5 Weird Things You Didn't Know About Video Game Voice Acting
Nothing shows off the modern cinematic qualities of video games like the advances in voice acting. We've gone from simple text speech and the occasional "Wise fwom you gwave" to performances that can rival a Pixar flick. Did anyone else start crying when Balthier was cavalierly fixing the Bahamut while the now-united forces of good and evil seek to keep to from falling on Rabanastre in Final Fantasy XII? If you didn't, stop reading. I don't write for soulless lizard people.
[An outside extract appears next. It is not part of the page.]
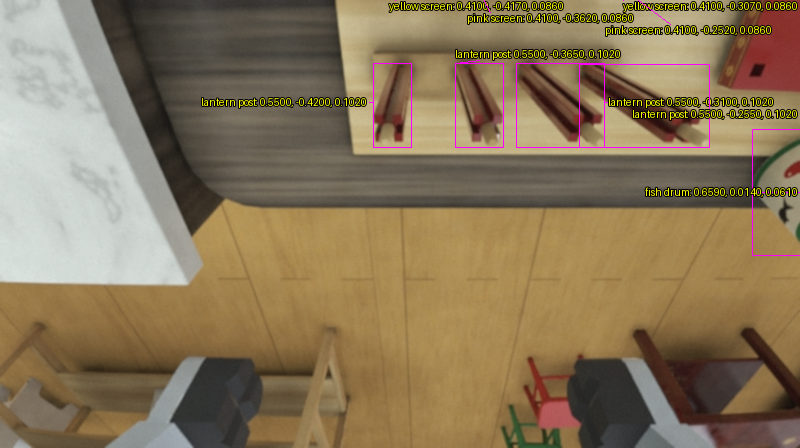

You only have to look at the nod to GLaDOS in Ellen McClain's role in Pacific Rim to see just how wonderfully our video game voice heroes are making their way out into the more traditional entertainment venues. Yet as they emerge sometimes we run across some very strange coincidences and quirks that are a little confusing. Here's five of them.
Quick, what's the first Final Fantasy that featured voice acting? X, right? All that horrible laughter scraping our souls from the inside? No, it was actually VII. As the Diamond Weapon makes its way towards Midgar near the end of the game an unknown and uncredited voice actor says, "Radar system is go. Sister Ray target confirmed. Entering discharge preparations. All workers should evacuate from the designated area." This constitutes the first known voice acting in the series, and it isn't even part of a grand ending or intro. It would be two more entries in the franchise and another step up in the console wars before voice acting would return to become a staple.
Speaking of Square Enix titles, they are responsible for one of the biggest returns of an original voice actor to a character in history. In 1951 at the age of 13 Kathryn Beaumont landed the lead role in Disney's Alice in Wonderland (She was also Wendy in Peter Pan later on). After Peter Pan Beaumont almost completely disappeared from acting until the Disney/Square Enix crossover Kingdom Hearts came calling. Suddenly, she found herself once again voicing Alice and Wendy a half a century after she did so on the big screen.
What could the hack-and-slash adventure Lollipop Chainsaw possibly have in common with the light-hearted children's cartoon My Little Pony: Friendship is Magic? Well, yes, OK, there are some really perverted people enjoying both, but that's not what I was going for. The answer is Tara Strong, who voices the lead characters in both (Juliet Starling and Twilight Sparkle respectively).
That's not surprising. After all, Strong is an award-winning and highly sought out voice actress, so it's perfectly understandable that she would take on a variety of roles. Yeah, but then you get videos like the one above where people take footage of Twilight Sparkle and add in Juliet's dialogue, with horrifying results. You can spend all day looking at that stuff. At least until they come to arrest you.
I mentioned Ellen McClain earlier, she's not the only voice actor in the original Portal. Faith No More and Mr. Bungle's Mike Patton actually has a role as the voice of the snarling Anger Sphere. Such roles that involve pissed off gibbering nonsense are actually a trademark of the famous singer's in video games, as he did the same for zombies in Left 4 Dead, and as the Darkseekers in I Am Legend.
It is worth noting that Patton does occasionally get to articulate as a character. He was Rad Spencer in the 2009 sequel to Bionic Commando, doing a bang up job.
It was 1996 and there was still a whole swath of people out there who honestly believed that the world of music and movies was flooded with back-masked Satanic messages that would subliminally lead your kids to heathenism, damnation, and blood orgies. It was all completely untrue on a variety of levels, but it did seem to keep parents busy while the rest of us got on with the business of being a kid.
Enter Diablo, which is undeniably Satanic-themed. They weren't even trying to hide it. Here was Old Scratch actively trying to get at your kids. The whole point of the game being to defeat your demonic antagonist was probably lost on the parents.
When Diablo himself makes an appearance he begins spouting something in a bestial, terrifying language. What was the Lord of the Pit trying to sneak into our children's ears?
Played in reverse he says in plain English, "Eat your vegetables and brush after every meal." It's a credit to voice actor Bill Roper that he makes even that sound pretty damned scary.